A welcome follow-up to the disastrous, turgid Changeling, Gran Torino is one of Eastwood's quick-and-dirty(-Harry) productions, which means that while there are more than a few rough edges (especially the mainly fresh-faced cast, which isn't served well by Eastwood's direction or the occasionally corny dialogue), its overall workmanlike charm wins over, delivering upon our expectations of what an Eastwood film ought to be and adding a few witty twists. At first, Walt is played largely for laughs—broad ones, too—with his imprudent habit of addressing the local hoods with ethnic slurs and then pointing a cocked thumb and forefinger at them.

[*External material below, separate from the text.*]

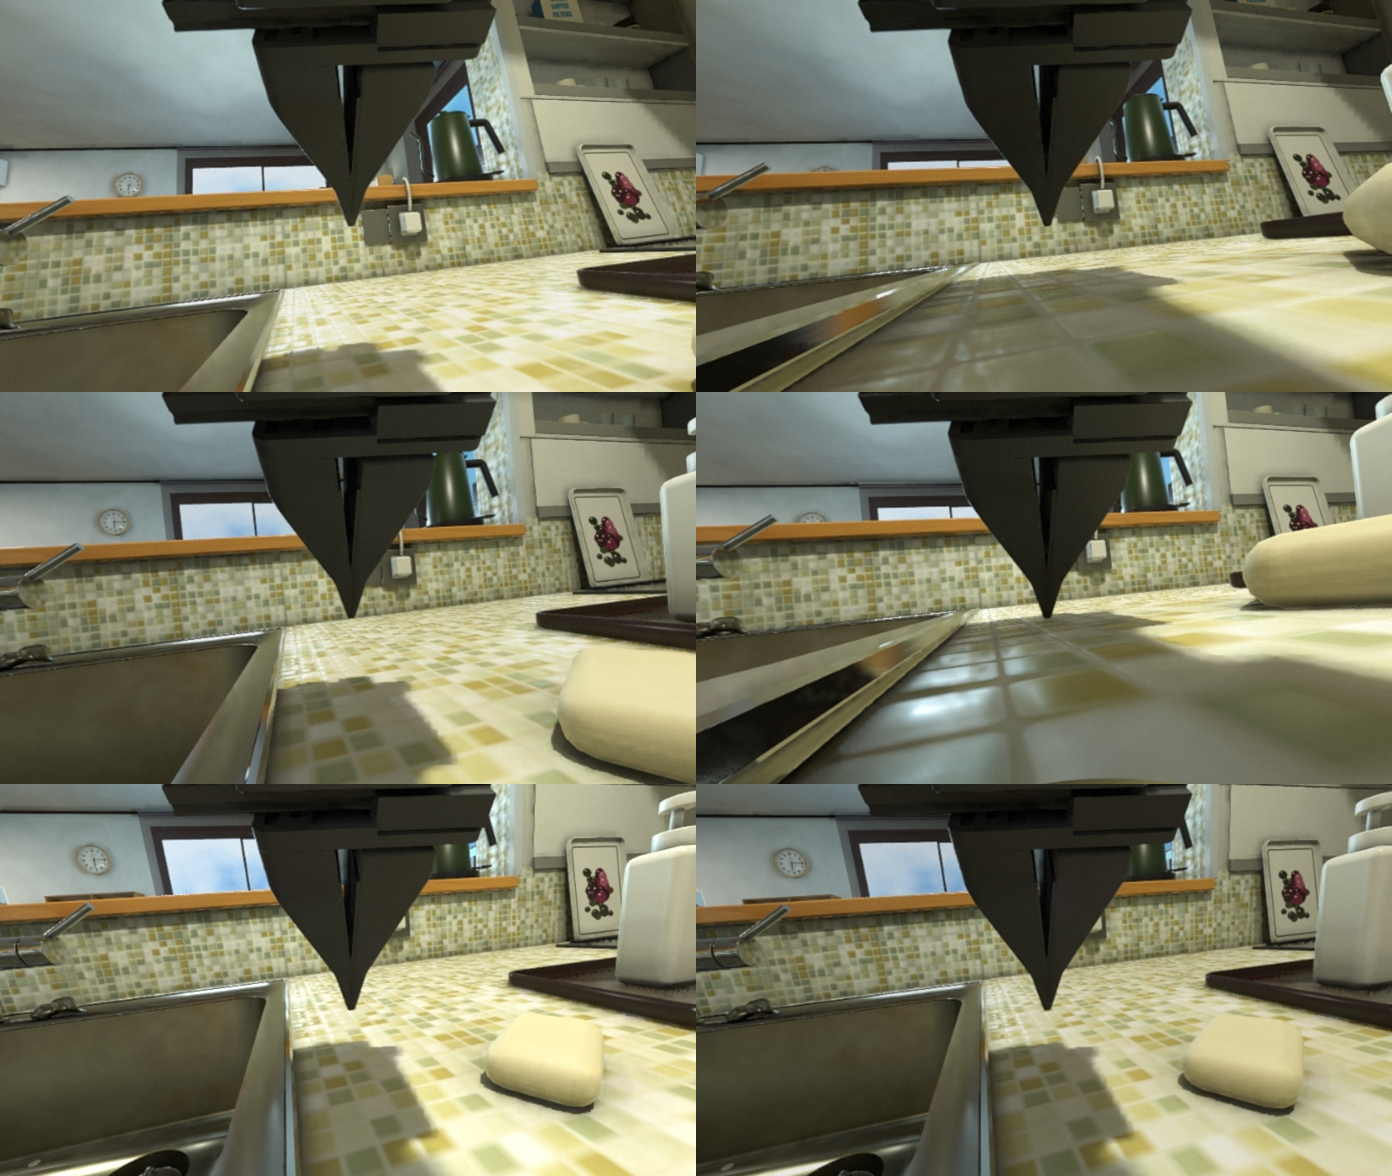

Later, as such a set-up demands, he wins our sympathy and respect by forging some kind of racial reconciliation. He befriends the Lor family next door, first by inadvertently protecting them from a local gang while aggressively (and literally) defending his turf, then by teaching their recalcitrant son Thao a thing or two about being a macho handyman. With this contrast of the comical and the cloying, there is a mock-epic (or mid-Western) tone throughout the film, which is reflected in Kyle Eastwood and Michael Stevens’s alternately parodic and drippy score. A martial snare heralds each of Walt's surges of violence, a wistful Western guitar serenades his porch-bound PBR binges, and a thunderously literal title song caps the movie and follows the credits. (This final cue, a tunelessly jazzy number penned by both Eastwoods and a roomful of songwriters, is even partly sung by Clint in a hoarse, sultry whisper.)
But though Eastwood is not above self-deprecation and, here, downright silliness, Gran Torino is no orangutan movie. Throughout, there is that familiar undercurrent of real violence, the sudden and dramatic escalation of which is common in many Eastwood films. Typically, this ratcheting culminates in a particularly ugly act—the rape of an innocent or murder of a weak character—which enrages Eastwood into action and therefore redemption. But quite unexpectedly, this act forces Walt, not into living out a Dirty Harry "right-wing fantasy," but something else entirely. For like many a white working-class American this year, Gran Torino has the hawkish appearance of a McCain voter right until the last second, before veering in the other direction. In its ending, it confirms that Walt’s generation of high-principled, no-bullshit white men shares much the same ethic of hard work and sacrifice with the various immigrant communities in the United States. This leaves Walt in a rather less equivocally heroic place than Bill Munny, disappearing into the west at the end of Unforgiven, or Frankie Dunn, evaporating into the ether at the end of Million Dollar Baby. In some ways, Eastwood’s character finally manages to emerge from the shadows in Gran Torino, outliving his past rather than merely fleeing it. Gracefully ushering change into the world, rather than grousing it off its lawn, the old makes way for the new, imparting a few grandfatherly lessons on its way out the door. Somehow, I think even Pauline would approve.